Tarsus’ta 6 ayda 4 bin dekarlık arazi organik üretime kazandırıldı

Tarsus EKODER, kurulduğu mart ayından bu yana geçen altı aylık sürede üretici sayısını 80’e çıkardı. Bu sürede yaklaşık 4 bin dekar arazide organik üretim başladı.

YAYINLAMA
GÜNCELLEME
Tarsus’ta 6 ayda 4 bin dekarlık arazi organik üretime kazandırıldı

Mehmet Nabi BATUK

MERSİN - Tarsus Ekolojik Üretim ve Yaşam Derneği (Tarsus EKODER), kurulduğu mart ayından bu yana geçen altı aylık sürede üretici sayısını 80’e çıkardı. Bu sürede yaklaşık 4 bin dekar arazide organik üretim başladı. Tarsus EKODER Başkanı ve Ziraat Mühendisi Yağmur Arslan, yaklaşık 5 yıl içinde organik tarım üretim alanlarını 10 bin dekara çıkartmayı hedeflediklerini belirtti. Bölgede ağırlıklı olarak nohut, lavanta, sarımsak, keçiboynuzu ve Sarıulak zeytinini organik ürettiklerini ifade eden Arslan, ürün sayısını da artırmayı amaçladıklarını kaydetti.

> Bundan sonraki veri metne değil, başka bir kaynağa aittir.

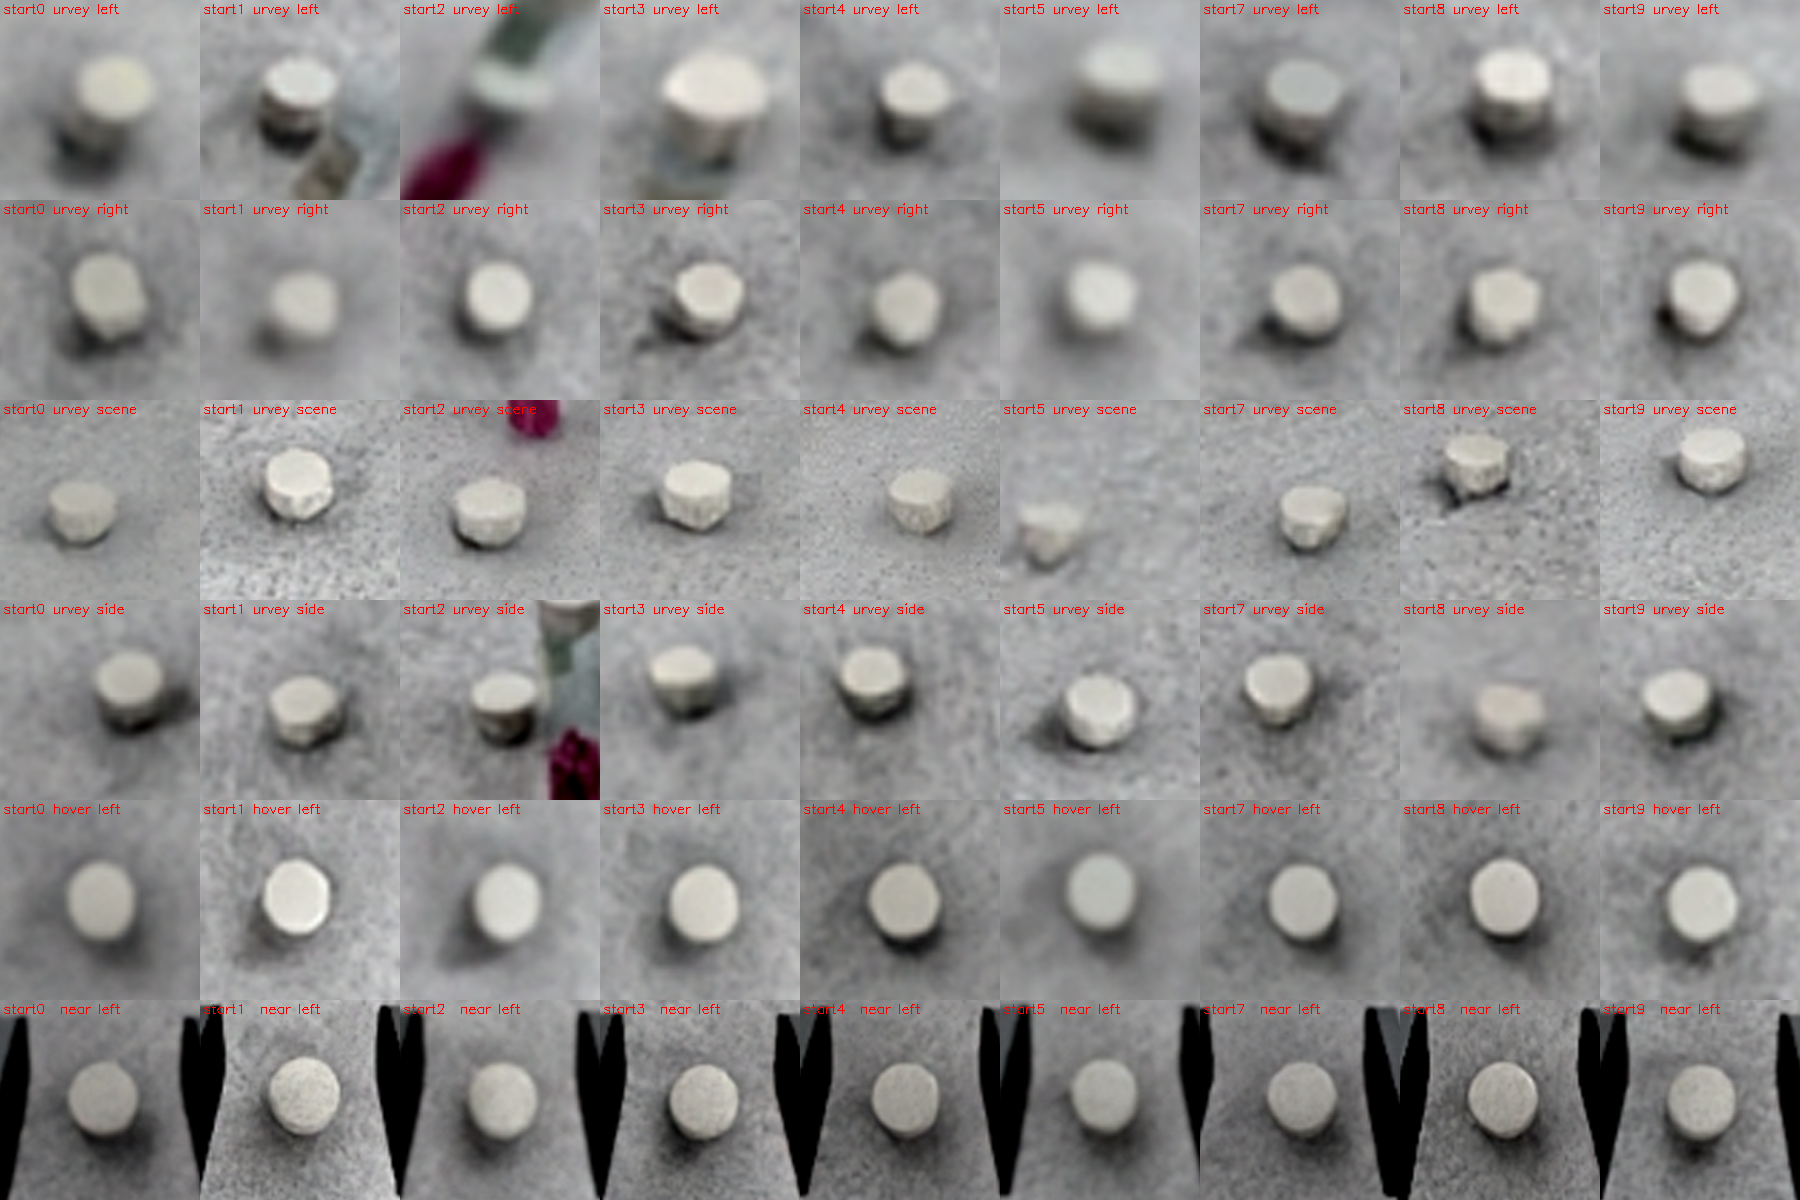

Organik tarımın çok maliyetli ve sabır gerektiren bir süreci kapsadığını belirten Yağmur Arslan, üyelerinin yüzde 85’inin küçük aile işletmeleri olduğunu söyledi. Arslan, “Üreticilerimizi sadece organik tarıma yönlendirmekle kalmıyoruz ayrıca topraklarımızın korunması, sağlıklı gıda arzı konularında bilgilendiriyor ve sürdürülebilir üretim için farkındalık oluşturuyoruz” dedi.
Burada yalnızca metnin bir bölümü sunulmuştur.